Вчера вечером, приблизительно в половине десятого, Василе пожаловался мне, что у него стреляет в правом виске. Он поднял к виску ладонь, закрыл глаза и умер. Все знали, что он умрет, только один он не знал. Уже пять дней, как врачи пообещали койку Василе другому больному, который мается на носилках в тесной палате. Я задаюсь вопросом: не пообещали ли они кому-нибудь и мою койку? Коек здесь очень не хватает.
Сегодня я решил отсюда уйти, и чем быстрее, тем лучше. А как именно, это вопрос, который касается только меня. Если хочешь мне помочь, попытайся убедить Санду, что я не сумасшедший и не идиот. Мне просто не терпится сбежать наконец отсюда навсегда и заняться своими делами, как все прочие. Почему вы не пересылаете мне письма, которые приходят в мой адрес? У меня есть сведения, что пришло пятьдесят четыре письма. Я знаю, вы идете по стопам сестры Джеорджетты: нельзя поворачиваться на левый бок, нельзя вставать, нельзя петь. Сегодня в полдень, после укола, я назло всем запел. Пришел доктор Мовиляну и положил мне на рот ладонь, тяжелую, жесткую, пахнувшую йодом.
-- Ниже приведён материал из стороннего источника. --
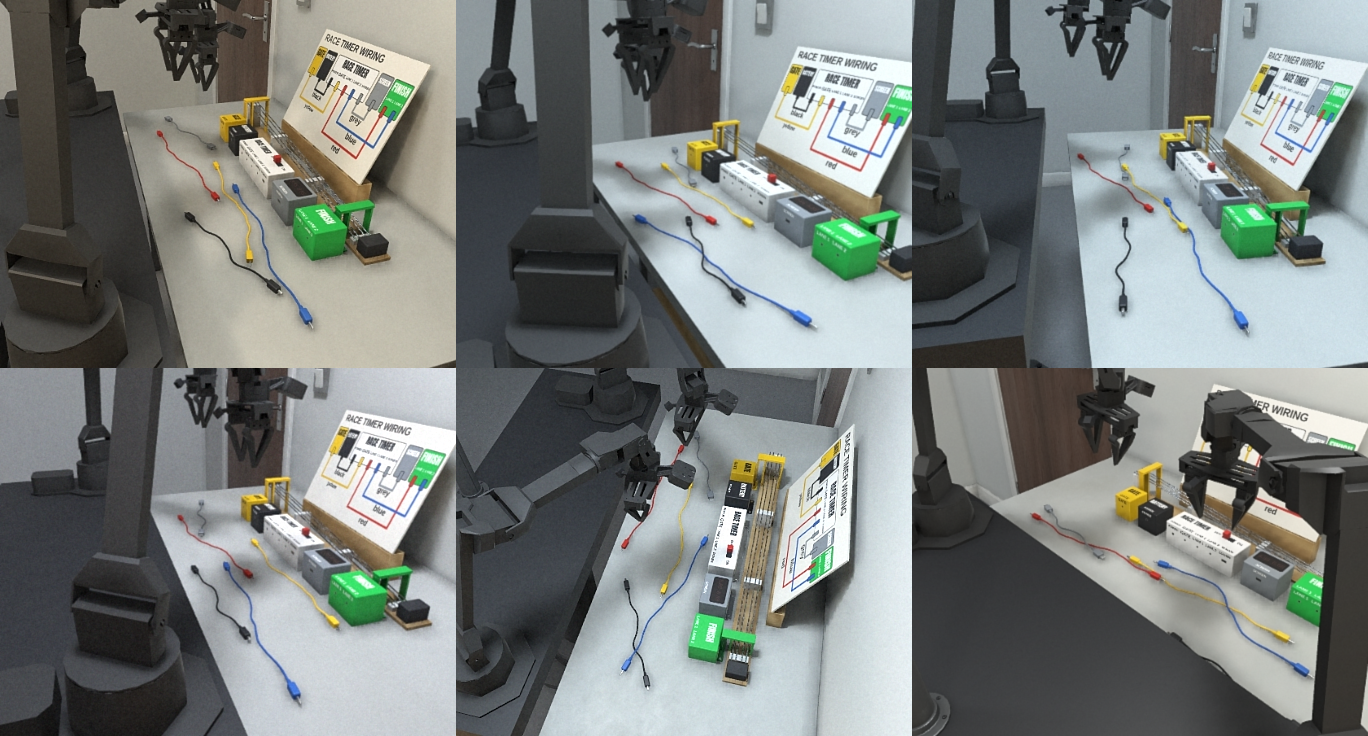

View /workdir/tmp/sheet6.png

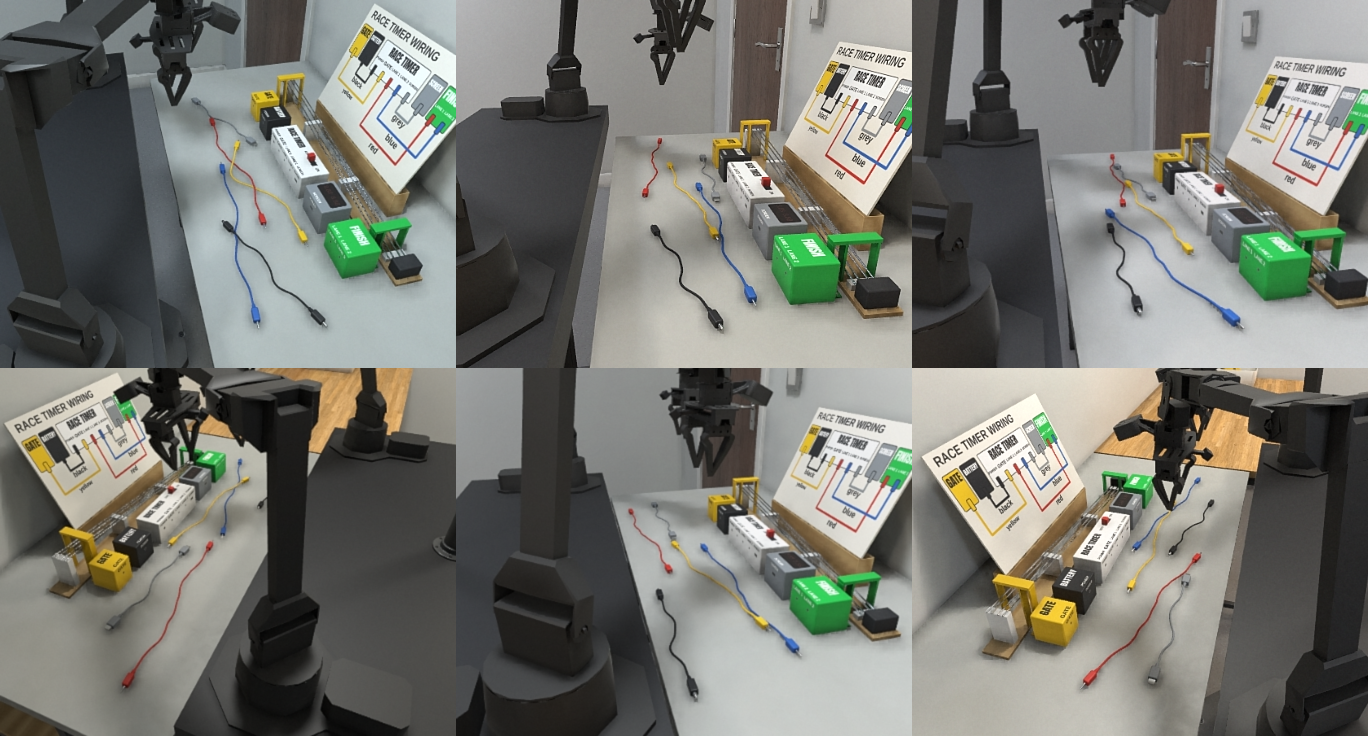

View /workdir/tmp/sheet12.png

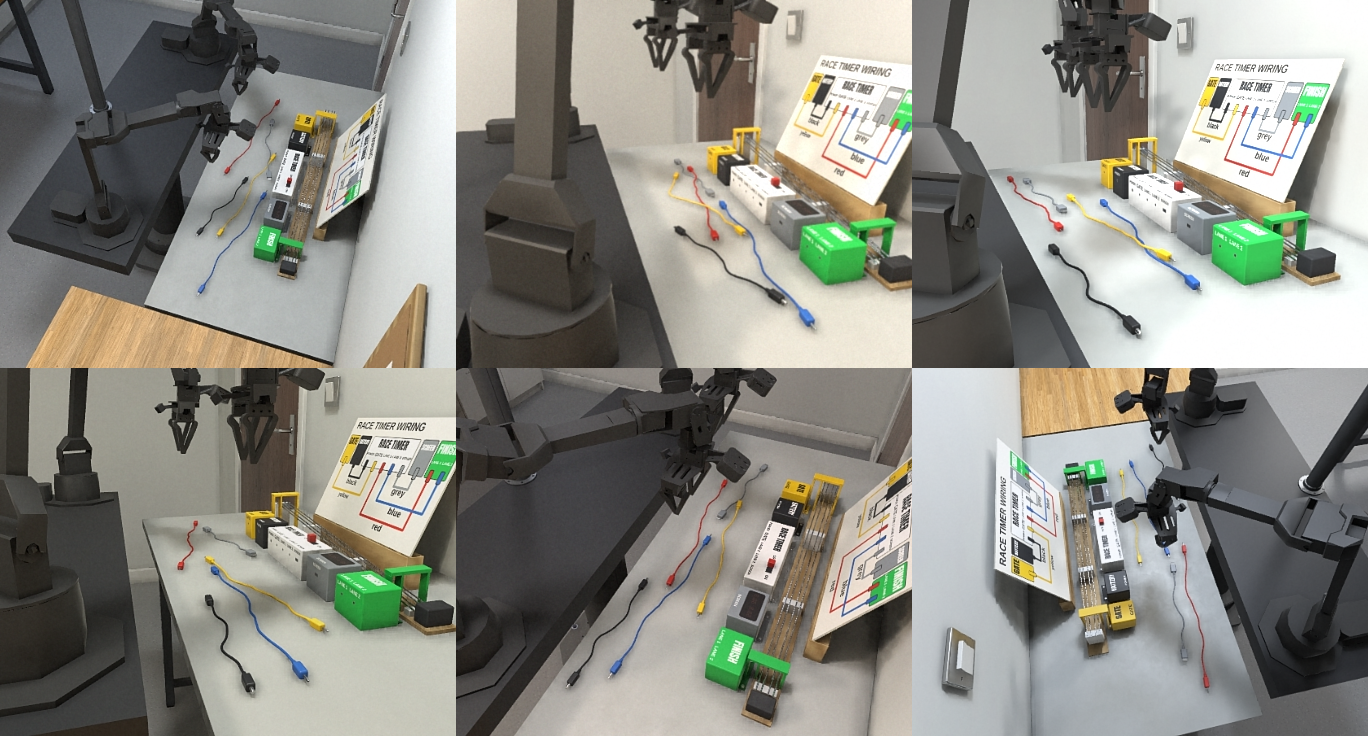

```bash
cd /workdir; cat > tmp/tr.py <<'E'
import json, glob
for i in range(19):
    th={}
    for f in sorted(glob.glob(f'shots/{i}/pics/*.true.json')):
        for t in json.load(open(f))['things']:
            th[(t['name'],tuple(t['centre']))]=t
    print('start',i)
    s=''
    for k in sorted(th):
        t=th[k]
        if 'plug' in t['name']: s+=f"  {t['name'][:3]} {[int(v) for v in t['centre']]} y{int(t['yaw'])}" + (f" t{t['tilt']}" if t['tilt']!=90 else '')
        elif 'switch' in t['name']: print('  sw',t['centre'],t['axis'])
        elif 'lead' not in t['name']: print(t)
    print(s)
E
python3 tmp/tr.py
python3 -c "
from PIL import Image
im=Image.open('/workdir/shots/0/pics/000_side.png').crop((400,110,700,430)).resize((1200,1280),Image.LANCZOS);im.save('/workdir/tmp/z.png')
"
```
Мне редко доводилось видеть, чтобы человек был так возмущен. Он метал громы и молнии, махал кулаками и чуть не избил сестру Джеорджетту.
– Это меня надо избить, – сказал я ему.
– Не шевелитесь!
– Избить до полусмерти!
– Не поднимайтесь!
– Растерзать меня на куски!
– Господин доктор, – стала просить Джеорджетта, – переведите меня в другую палату.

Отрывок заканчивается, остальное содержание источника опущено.